À la rentrée 2004, l'enseignement du grec et du latin risque de
disparaître de la quasi totalité des lycées (et bientôt des collèges)
de France, avant même que soient pris en compte les résultats du
"Grand débat pour l'avenir de l'école " dans l'élaboration de la Loi
d'orientation pour l'école.
Comment ?
Des recteurs fixent arbitrairement des effectifs minima en seconde,
et ne prennent en compte que les élèves inscrits en option de
détermination, rayant d'un trait de plume les élèves qui choisissent pour leur plaisir et
leur culture les options facultatives. Il en est de même pour les
options de langues : russe, allemand, espagnol et les options
artistiques.
Au mépris du devoir national d'instruction publique, les options
seront regroupées dans quelques lycées, privilégiant les élèves de
centre-ville aux dépens de ceux des périphéries et des campagnes.
Pourquoi ?
" La rentabilité, les économies ", dit le discours officiel. Les
ministres défendent une politique purement gestionnaire et comptable
de l'Éducation nationale, organisant la transformation du savoir en
marchandise, cédant à la mode du moment.
Quelles conséquences ?
On va priver nos élèves d'un enseignement qui favorise la rigueur,
l'exigence et l'effort, qui permet de mieux apprendre la langue
française par l'étude de la syntaxe et la maîtrise du vocabulaire.
On va priver nos élèves d'une approche historique et esthétique de la
littérature, des arts plastiques, des sciences humaines (philosophie,
histoire et archéologie), puisque l'Antiquité, qui a livré les oeuvres
fondatrices de ces disciplines, est une référence majeure et un
héritage constamment interrogé.
On va priver nos élèves de langues de culture qui permettent
d'appréhender l'identité européenne : l'Antiquité grecque et romaine a
joué un rôle historique dans la constitution d'un patrimoine commun à l'Europe.

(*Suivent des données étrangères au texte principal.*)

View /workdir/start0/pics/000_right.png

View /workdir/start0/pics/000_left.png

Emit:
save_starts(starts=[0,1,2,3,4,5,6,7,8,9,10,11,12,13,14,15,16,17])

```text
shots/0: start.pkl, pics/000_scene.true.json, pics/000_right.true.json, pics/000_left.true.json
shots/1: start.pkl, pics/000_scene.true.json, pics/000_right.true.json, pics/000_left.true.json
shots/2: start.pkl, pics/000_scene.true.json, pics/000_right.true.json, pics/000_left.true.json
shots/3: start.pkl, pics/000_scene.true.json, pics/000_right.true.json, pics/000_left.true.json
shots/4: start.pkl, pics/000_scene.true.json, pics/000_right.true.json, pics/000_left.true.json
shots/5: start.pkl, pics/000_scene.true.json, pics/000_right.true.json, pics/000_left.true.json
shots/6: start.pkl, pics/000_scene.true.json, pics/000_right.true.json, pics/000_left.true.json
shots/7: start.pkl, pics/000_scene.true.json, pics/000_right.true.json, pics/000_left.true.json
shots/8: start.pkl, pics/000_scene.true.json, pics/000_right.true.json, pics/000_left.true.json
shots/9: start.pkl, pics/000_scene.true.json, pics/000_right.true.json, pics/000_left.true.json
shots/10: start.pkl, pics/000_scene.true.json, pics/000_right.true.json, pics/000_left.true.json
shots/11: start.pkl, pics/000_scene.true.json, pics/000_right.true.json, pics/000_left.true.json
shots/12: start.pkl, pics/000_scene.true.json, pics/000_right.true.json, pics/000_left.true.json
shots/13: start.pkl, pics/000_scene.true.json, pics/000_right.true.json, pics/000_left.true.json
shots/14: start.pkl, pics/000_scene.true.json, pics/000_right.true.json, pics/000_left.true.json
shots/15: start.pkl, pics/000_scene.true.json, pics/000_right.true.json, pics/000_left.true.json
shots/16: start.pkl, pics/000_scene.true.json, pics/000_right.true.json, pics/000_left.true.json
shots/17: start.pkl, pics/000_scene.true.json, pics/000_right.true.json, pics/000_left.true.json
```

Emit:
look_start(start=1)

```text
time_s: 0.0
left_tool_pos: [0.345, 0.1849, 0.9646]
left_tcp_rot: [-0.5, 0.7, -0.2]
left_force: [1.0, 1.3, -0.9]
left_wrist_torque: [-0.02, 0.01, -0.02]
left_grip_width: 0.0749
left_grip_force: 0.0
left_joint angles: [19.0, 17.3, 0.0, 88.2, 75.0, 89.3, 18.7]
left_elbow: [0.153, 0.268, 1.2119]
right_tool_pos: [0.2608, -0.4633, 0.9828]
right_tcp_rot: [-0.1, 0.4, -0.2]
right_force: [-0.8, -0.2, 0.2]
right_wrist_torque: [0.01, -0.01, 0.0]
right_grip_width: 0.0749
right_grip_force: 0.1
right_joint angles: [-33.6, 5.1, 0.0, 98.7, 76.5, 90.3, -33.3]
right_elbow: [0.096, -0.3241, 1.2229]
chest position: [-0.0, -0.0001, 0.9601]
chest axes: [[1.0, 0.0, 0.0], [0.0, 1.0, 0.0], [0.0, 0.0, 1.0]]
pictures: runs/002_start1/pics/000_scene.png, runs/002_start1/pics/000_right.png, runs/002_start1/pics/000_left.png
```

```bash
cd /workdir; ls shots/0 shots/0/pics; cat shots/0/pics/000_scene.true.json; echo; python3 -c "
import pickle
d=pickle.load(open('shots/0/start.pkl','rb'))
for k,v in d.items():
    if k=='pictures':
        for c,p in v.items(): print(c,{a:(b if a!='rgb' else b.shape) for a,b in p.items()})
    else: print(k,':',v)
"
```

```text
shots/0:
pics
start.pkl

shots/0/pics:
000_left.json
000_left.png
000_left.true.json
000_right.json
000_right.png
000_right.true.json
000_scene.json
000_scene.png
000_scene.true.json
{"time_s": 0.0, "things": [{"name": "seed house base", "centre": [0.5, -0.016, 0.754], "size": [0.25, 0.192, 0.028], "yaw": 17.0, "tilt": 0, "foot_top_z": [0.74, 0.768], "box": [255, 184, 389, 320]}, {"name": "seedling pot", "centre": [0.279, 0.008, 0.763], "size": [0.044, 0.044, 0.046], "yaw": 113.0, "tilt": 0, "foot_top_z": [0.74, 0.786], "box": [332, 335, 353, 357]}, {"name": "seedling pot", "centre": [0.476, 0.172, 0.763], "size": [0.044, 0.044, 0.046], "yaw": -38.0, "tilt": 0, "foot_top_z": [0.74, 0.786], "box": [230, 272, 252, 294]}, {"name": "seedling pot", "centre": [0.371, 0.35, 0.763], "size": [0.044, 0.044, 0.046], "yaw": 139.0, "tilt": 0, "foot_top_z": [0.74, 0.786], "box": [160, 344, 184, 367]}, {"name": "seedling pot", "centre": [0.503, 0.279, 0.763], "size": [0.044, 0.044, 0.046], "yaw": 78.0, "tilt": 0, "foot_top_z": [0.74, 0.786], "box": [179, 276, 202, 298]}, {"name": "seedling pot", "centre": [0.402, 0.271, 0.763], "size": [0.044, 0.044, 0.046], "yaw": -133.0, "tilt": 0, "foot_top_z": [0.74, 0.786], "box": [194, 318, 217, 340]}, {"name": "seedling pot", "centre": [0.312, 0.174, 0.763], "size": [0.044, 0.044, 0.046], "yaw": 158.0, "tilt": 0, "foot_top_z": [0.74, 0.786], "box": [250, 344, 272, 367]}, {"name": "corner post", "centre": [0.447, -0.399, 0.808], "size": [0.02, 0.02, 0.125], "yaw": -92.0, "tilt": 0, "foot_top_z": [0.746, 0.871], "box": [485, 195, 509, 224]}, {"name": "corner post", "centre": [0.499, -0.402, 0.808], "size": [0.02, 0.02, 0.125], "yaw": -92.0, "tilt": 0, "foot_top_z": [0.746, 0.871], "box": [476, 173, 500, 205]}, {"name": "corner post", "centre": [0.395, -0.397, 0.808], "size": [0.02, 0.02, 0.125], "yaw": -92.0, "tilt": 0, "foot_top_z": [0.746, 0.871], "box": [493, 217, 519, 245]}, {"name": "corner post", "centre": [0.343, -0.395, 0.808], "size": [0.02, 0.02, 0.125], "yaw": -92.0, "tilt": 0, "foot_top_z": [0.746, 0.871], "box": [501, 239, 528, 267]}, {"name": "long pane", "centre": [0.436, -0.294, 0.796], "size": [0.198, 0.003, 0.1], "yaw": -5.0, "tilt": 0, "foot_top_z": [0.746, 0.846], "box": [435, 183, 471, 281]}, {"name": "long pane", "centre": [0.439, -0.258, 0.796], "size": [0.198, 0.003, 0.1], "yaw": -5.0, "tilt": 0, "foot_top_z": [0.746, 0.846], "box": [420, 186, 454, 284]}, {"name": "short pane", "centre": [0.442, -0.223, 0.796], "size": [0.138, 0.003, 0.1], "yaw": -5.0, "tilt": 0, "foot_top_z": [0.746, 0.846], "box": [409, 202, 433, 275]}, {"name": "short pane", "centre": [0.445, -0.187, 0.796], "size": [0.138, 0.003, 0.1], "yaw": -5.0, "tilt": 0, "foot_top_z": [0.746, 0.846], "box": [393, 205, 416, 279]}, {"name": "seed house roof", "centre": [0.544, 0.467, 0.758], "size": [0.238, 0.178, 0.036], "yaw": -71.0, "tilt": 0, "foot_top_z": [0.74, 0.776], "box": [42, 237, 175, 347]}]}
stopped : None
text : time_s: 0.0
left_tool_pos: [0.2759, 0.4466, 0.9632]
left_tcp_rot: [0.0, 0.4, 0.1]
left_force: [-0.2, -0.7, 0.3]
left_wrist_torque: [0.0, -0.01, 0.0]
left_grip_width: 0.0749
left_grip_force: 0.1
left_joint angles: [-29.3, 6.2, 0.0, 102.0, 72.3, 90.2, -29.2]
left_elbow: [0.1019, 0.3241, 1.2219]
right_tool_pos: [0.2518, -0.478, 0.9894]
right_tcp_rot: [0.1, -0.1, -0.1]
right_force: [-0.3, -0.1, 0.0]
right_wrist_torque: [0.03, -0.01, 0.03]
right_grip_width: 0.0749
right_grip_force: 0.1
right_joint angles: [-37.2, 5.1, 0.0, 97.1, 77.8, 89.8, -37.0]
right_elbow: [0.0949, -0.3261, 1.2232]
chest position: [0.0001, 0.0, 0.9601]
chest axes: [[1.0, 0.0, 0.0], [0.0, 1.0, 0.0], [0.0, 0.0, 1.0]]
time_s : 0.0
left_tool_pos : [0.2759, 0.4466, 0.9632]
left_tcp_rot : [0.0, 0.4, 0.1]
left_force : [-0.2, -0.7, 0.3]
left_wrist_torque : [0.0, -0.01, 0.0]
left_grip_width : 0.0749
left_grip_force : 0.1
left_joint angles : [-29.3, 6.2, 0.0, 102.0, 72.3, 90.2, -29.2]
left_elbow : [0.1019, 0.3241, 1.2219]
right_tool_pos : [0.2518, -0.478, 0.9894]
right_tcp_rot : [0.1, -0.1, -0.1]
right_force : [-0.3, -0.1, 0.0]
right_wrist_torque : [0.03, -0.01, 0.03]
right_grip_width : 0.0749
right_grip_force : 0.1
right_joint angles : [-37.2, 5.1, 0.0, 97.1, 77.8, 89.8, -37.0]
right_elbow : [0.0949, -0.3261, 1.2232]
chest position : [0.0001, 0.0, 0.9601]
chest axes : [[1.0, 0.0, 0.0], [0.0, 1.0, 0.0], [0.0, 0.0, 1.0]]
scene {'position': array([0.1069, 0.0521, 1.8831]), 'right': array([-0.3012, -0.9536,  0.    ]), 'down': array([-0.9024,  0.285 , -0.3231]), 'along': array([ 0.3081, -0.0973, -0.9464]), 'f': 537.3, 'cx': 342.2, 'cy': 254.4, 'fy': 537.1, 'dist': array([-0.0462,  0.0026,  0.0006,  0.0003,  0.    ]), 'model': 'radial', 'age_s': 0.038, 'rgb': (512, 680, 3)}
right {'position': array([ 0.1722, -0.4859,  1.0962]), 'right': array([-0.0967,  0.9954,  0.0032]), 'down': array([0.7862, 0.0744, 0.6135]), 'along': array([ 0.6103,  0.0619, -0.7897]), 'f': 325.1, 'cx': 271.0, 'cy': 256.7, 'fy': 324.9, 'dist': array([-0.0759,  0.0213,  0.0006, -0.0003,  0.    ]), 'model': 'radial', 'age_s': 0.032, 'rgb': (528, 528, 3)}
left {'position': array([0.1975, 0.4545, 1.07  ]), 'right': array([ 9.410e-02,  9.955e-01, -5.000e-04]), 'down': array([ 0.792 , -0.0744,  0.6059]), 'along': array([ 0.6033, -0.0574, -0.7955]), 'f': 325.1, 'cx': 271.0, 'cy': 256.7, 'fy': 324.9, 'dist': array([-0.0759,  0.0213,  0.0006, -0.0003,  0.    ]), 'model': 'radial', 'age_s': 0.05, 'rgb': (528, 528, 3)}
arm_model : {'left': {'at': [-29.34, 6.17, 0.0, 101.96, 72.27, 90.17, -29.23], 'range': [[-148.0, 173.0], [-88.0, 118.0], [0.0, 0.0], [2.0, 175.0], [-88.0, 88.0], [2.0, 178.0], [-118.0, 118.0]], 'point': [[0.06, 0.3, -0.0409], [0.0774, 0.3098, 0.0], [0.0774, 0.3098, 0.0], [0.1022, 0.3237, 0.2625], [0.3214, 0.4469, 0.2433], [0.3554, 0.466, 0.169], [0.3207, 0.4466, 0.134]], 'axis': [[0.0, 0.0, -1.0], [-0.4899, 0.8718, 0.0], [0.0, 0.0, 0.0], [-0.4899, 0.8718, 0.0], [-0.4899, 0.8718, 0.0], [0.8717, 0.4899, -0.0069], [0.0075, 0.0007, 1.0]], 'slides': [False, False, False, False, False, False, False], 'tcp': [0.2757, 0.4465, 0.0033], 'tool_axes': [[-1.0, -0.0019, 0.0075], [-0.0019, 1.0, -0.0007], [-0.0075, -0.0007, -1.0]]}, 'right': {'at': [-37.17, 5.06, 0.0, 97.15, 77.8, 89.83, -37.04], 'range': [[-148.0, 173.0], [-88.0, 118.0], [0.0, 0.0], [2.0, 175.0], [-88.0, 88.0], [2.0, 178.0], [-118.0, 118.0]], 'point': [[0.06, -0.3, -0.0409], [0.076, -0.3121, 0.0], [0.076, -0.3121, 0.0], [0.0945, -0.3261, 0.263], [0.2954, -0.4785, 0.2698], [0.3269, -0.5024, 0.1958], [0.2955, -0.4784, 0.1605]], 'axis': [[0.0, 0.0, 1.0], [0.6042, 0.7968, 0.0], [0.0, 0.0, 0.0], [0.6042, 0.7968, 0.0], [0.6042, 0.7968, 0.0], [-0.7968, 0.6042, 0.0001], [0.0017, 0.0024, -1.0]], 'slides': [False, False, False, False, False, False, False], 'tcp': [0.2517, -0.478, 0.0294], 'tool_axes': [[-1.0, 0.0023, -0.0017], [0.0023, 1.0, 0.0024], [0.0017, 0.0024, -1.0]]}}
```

On va priver ainsi la nation d'un moteur d'intégration des jeunes
d'origine étrangère ; le rapport de la Mission ministérielle sur
l'enseignement des langues et cultures de l'Antiquité montre pourtant
que l'enseignement des langues anciennes joue un rôle important pour unifier un monde aux
cultures diverses.
On va priver notre école et notre université des chercheurs et des
enseignants capables d'étudier et d'expliquer notre patrimoine
culturel. On tarit même dès cette année le vivier, puisque le CAPES de
lettres classiques de 2004 est amputé, par rapport à l'année 2003, de
25 % des postes.
Par cet appel, nous dénonçons la brutalité de ces mesures prises sans
concertation. Nous dénonçons les discours qui tentent de les justifier
a posteriori, en invoquant le coût et l'élitisme du latin et du grec,
au moment même où le ministère réserve ces langues aux lycées
favorisés.
NOUS DEMANDONS LE RÉTABLISSEMENT DES ENSEIGNEMENTS SUPPRIMÉS ET
L'AFFIRMATION D'UNE POLITIQUE VOLONTARISTE POUR LE DÉVELOPPEMENT DES
LANGUES ANCIENNES.
Nous en appelons aux élus et à l'opinion publique. Comme le font des
milliers de chercheurs dénonçant la misère de la recherche publique,
qu'elle concerne les sciences dures, les sciences humaines, les
lettres ou les arts, nous refusons les conséquences irréparables de
choix politiques entièrement soumis à la rentabilité immédiate, qui
compromettent l'avenir de nos élèves, en déniant le droit pou tous à
l'éducation et à la culture.
A.G.B. (Association Guillaume Budé),
A.P.F.L.A.-prépa (Association des Professeurs de
Français et de Langues Anciennes de Classes Préparatoires),
A.P.L. (Association des Professeurs de Lettres),
A.P.L.A.E.S. (Association des Professeurs de Langues
Anciennes de l'Enseignement Supérieur),
Association pour l'encouragement des études grecques en France,
C.N.A.R.E.L.A. (Coordination Nationale des Associations Régionales
des Enseignants de Langues Anciennes),
Sauver les Lettres, S.E.L. (Sauvegarde des enseignements littéraires).